The massed trucks, the personnel carriers. All of this is for them alone. The tents, the fires, even the camouflage thrown over our weapon emplacements. It is for them.

I can hear it. Almost all of the noise from the engine, I was told, so little from the propeller. Sound travels as quickly as dawn sunlight in the desert, but deceives about the direction.

There it is…too distant to make out the details. But even were I to see them, I would not be able to correctly identify the craft.
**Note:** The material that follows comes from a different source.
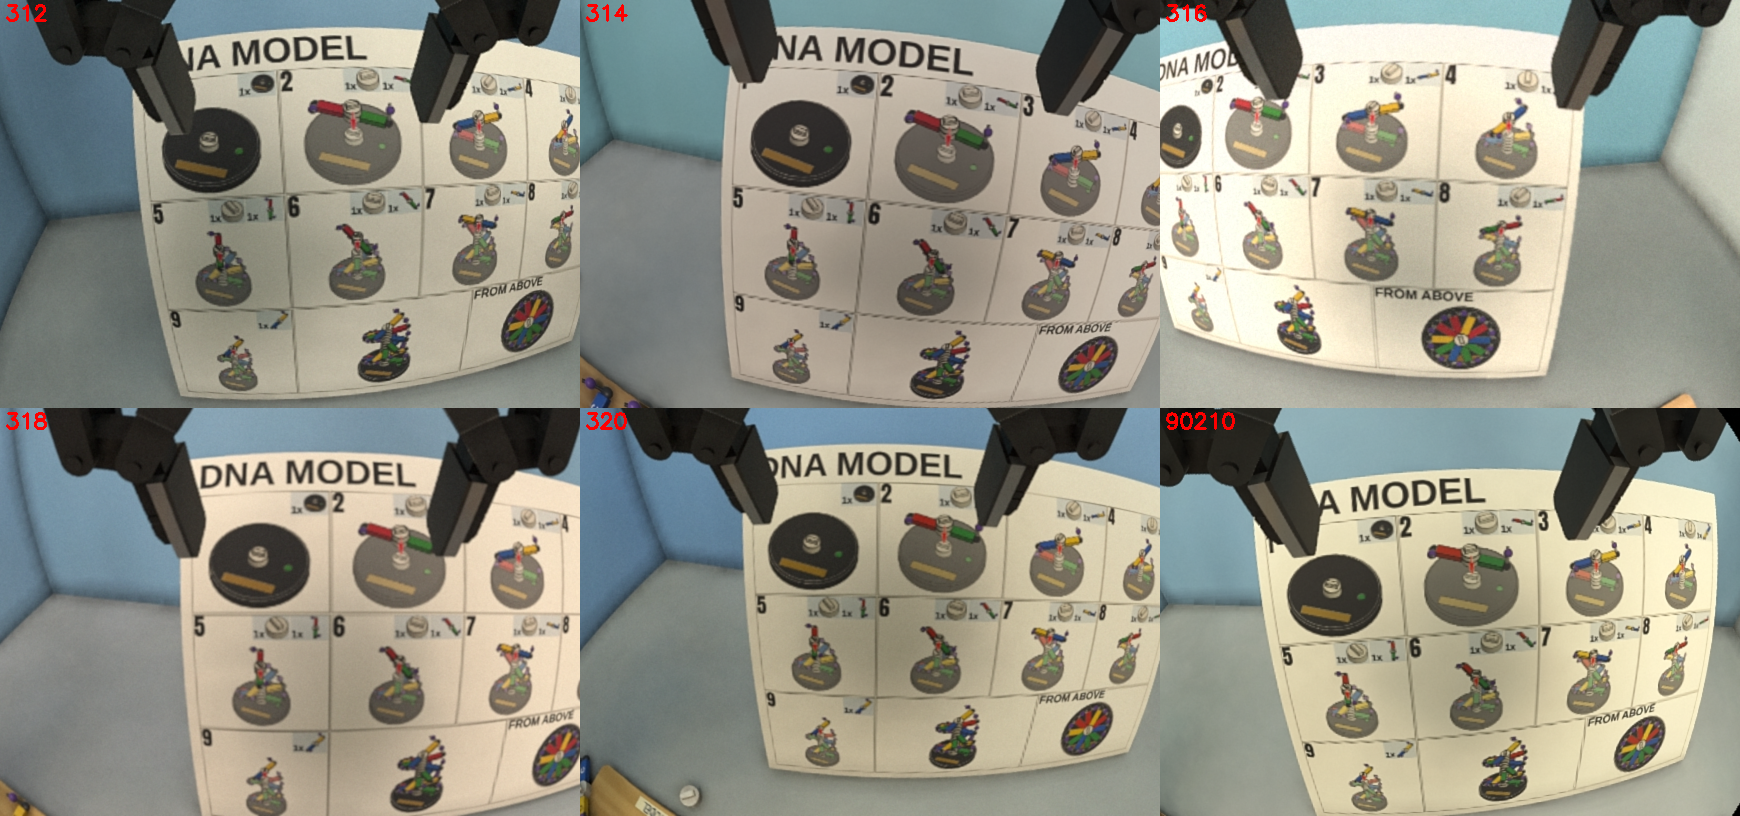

The type has ceased to be important. Only the circle within a circle of the British emblem interests me. It is a good target at which to aim.

High and fast it comes, staying hidden in the sky-filling explosion of the morning sun. The flight goes as others before it; we fire, the plane circles, we fire again, the sentries on the ground move about, and the English fly away with their photographs.